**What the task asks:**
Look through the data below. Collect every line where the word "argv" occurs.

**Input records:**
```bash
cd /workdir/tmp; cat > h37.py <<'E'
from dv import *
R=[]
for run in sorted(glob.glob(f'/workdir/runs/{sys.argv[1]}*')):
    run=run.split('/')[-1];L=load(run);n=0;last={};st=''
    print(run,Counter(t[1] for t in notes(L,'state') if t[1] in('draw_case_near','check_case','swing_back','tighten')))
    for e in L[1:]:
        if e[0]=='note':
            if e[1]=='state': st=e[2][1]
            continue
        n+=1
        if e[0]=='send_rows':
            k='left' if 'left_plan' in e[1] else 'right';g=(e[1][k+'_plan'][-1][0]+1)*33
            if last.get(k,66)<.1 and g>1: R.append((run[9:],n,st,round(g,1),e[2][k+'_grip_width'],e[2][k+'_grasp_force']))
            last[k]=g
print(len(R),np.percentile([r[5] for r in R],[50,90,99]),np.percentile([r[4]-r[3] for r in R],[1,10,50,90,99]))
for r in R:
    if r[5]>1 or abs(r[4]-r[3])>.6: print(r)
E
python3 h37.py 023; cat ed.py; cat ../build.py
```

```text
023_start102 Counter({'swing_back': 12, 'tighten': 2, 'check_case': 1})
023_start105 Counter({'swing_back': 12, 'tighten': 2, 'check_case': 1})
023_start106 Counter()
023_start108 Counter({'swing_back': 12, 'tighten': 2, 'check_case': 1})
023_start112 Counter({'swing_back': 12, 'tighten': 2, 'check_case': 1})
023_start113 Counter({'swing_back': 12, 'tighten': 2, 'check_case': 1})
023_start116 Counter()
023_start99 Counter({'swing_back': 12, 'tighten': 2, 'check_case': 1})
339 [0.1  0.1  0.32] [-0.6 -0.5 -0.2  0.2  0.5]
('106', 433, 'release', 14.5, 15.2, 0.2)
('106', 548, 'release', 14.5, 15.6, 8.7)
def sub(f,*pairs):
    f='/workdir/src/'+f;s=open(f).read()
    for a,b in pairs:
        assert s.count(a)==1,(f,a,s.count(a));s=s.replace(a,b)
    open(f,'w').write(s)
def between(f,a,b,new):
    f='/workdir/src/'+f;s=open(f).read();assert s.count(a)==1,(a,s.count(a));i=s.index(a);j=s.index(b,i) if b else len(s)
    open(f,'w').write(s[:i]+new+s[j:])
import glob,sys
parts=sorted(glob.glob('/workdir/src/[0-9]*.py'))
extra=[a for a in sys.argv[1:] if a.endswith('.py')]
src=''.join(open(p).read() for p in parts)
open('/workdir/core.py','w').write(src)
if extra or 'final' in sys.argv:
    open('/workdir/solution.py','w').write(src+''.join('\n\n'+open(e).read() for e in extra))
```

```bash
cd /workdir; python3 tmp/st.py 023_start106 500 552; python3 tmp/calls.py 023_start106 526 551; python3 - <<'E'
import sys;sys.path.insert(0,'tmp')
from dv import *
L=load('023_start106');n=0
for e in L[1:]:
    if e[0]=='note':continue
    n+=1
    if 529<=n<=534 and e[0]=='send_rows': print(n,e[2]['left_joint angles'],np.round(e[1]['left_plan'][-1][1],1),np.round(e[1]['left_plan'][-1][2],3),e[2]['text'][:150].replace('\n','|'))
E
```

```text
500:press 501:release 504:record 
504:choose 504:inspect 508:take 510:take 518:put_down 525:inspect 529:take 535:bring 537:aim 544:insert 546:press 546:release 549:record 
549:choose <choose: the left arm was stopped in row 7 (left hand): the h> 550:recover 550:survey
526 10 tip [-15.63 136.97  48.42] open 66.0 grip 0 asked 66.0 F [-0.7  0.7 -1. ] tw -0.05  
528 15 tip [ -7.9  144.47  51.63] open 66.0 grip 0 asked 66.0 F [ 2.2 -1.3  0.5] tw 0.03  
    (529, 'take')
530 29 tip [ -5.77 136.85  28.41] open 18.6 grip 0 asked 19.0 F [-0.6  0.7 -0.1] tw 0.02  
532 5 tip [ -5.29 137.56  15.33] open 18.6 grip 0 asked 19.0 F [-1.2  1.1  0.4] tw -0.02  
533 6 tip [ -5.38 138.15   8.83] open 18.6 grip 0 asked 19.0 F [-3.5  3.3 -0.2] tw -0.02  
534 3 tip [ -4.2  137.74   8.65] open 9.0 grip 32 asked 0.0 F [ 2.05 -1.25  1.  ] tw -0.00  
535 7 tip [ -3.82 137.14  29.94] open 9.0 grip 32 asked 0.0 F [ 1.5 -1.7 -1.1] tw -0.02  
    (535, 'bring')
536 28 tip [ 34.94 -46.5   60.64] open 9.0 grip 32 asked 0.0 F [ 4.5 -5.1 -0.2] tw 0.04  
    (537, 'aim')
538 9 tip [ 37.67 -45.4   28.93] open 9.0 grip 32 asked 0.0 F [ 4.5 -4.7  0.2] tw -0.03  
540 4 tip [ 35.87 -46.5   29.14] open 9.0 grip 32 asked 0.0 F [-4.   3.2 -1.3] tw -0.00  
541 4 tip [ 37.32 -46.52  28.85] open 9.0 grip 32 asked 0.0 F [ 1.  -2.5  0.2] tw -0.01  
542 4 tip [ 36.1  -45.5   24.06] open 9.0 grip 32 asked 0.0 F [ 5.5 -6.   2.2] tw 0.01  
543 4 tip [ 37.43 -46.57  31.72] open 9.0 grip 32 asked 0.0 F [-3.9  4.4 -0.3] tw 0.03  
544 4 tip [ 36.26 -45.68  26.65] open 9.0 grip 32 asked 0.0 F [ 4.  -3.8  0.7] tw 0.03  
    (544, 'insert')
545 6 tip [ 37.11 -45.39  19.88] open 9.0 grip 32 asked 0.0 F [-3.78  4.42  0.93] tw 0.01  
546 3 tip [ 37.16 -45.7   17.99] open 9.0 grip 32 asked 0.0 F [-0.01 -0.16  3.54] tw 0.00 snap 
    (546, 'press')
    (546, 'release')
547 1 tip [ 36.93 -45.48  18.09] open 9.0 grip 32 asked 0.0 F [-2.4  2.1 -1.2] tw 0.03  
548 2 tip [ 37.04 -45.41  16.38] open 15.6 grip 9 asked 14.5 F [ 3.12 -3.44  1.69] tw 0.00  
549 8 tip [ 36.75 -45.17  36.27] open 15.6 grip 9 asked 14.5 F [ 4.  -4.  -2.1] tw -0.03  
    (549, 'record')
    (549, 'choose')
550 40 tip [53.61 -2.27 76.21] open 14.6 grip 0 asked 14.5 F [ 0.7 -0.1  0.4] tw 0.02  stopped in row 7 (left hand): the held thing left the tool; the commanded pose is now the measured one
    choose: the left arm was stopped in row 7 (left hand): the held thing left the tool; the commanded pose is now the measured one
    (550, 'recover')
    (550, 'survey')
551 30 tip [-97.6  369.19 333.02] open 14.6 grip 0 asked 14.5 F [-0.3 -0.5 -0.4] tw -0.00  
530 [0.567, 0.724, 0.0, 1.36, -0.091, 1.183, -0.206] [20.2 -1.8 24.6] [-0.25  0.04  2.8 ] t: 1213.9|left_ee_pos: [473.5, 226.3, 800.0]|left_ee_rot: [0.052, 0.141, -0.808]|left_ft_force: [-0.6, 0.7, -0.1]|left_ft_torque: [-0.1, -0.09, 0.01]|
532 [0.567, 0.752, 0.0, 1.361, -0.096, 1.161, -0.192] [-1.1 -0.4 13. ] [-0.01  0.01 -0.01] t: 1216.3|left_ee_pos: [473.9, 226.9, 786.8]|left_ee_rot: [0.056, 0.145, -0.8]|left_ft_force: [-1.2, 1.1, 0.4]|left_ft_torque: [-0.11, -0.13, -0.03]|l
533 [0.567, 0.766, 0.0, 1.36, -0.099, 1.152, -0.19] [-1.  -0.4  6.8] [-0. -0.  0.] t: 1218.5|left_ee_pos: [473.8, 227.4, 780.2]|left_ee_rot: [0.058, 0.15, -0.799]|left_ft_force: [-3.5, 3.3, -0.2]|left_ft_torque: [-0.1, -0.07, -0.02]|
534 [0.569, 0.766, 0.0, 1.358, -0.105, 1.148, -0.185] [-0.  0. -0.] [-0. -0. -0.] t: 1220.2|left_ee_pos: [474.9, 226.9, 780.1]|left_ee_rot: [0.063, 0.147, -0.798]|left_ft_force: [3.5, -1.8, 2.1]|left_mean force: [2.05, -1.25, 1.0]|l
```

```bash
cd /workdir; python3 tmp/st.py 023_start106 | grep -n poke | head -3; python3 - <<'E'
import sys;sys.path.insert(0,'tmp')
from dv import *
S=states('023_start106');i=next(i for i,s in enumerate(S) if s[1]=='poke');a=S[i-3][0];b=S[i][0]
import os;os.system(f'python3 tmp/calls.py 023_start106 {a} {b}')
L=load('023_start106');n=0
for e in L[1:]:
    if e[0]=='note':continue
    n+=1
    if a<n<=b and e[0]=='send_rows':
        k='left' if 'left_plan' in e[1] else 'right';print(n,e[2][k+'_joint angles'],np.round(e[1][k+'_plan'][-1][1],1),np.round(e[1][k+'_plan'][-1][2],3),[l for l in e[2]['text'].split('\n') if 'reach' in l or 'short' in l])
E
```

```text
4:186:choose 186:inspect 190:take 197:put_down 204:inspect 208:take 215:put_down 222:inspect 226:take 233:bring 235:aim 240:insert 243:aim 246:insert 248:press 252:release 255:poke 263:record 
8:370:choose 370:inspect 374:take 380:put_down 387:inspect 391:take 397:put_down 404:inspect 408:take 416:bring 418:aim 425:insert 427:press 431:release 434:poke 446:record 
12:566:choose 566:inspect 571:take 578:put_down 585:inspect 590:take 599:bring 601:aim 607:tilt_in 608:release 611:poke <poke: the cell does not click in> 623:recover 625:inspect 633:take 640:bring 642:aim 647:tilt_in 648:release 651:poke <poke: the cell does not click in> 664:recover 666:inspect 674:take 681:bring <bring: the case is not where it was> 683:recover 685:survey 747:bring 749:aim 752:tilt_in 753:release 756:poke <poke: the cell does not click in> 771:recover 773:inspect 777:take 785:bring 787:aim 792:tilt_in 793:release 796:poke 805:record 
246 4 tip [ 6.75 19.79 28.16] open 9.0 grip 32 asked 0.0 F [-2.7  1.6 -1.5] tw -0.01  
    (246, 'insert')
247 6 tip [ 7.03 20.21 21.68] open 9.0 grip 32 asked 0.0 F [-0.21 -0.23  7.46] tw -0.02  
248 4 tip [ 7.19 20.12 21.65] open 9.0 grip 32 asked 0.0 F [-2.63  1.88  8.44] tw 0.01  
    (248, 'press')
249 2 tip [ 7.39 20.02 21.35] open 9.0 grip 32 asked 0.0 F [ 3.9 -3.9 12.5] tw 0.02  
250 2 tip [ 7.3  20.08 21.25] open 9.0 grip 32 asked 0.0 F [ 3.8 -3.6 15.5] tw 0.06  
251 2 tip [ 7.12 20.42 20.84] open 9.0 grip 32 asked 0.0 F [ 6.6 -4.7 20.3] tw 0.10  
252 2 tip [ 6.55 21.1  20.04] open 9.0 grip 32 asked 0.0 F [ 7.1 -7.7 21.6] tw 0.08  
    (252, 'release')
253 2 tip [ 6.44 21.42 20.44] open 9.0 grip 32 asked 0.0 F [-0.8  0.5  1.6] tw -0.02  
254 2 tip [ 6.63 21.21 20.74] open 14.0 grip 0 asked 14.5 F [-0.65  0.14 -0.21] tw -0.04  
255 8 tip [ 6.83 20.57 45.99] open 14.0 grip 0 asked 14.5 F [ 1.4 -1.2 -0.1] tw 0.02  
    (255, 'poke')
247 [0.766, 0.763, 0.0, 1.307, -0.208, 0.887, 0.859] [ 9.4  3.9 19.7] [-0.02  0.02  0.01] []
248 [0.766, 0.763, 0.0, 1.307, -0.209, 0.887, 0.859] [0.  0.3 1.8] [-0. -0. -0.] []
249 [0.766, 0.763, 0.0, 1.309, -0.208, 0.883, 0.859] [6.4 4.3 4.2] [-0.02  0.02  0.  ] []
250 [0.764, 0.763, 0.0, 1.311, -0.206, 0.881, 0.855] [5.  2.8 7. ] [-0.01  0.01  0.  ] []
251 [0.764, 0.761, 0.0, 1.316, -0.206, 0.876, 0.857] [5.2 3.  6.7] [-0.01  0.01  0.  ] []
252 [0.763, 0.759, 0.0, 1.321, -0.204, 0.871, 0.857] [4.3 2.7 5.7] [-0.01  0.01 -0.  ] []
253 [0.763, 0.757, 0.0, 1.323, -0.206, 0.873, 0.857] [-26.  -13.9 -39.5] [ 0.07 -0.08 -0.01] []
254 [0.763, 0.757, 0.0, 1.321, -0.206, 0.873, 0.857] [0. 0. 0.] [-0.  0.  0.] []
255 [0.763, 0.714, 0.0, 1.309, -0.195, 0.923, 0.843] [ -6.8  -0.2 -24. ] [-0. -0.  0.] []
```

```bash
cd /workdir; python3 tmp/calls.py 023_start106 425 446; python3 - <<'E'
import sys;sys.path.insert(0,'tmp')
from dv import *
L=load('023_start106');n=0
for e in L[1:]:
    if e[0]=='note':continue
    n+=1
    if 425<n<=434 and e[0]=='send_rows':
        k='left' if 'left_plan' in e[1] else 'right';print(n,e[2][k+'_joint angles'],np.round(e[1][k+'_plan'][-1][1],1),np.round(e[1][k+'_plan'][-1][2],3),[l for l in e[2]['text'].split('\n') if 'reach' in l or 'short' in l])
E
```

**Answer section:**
for run in sorted(glob.glob(f'/workdir/runs/{sys.argv[1]}*')):
extra=[a for a in sys.argv[1:] if a.endswith('.py')]
if extra or 'final' in sys.argv:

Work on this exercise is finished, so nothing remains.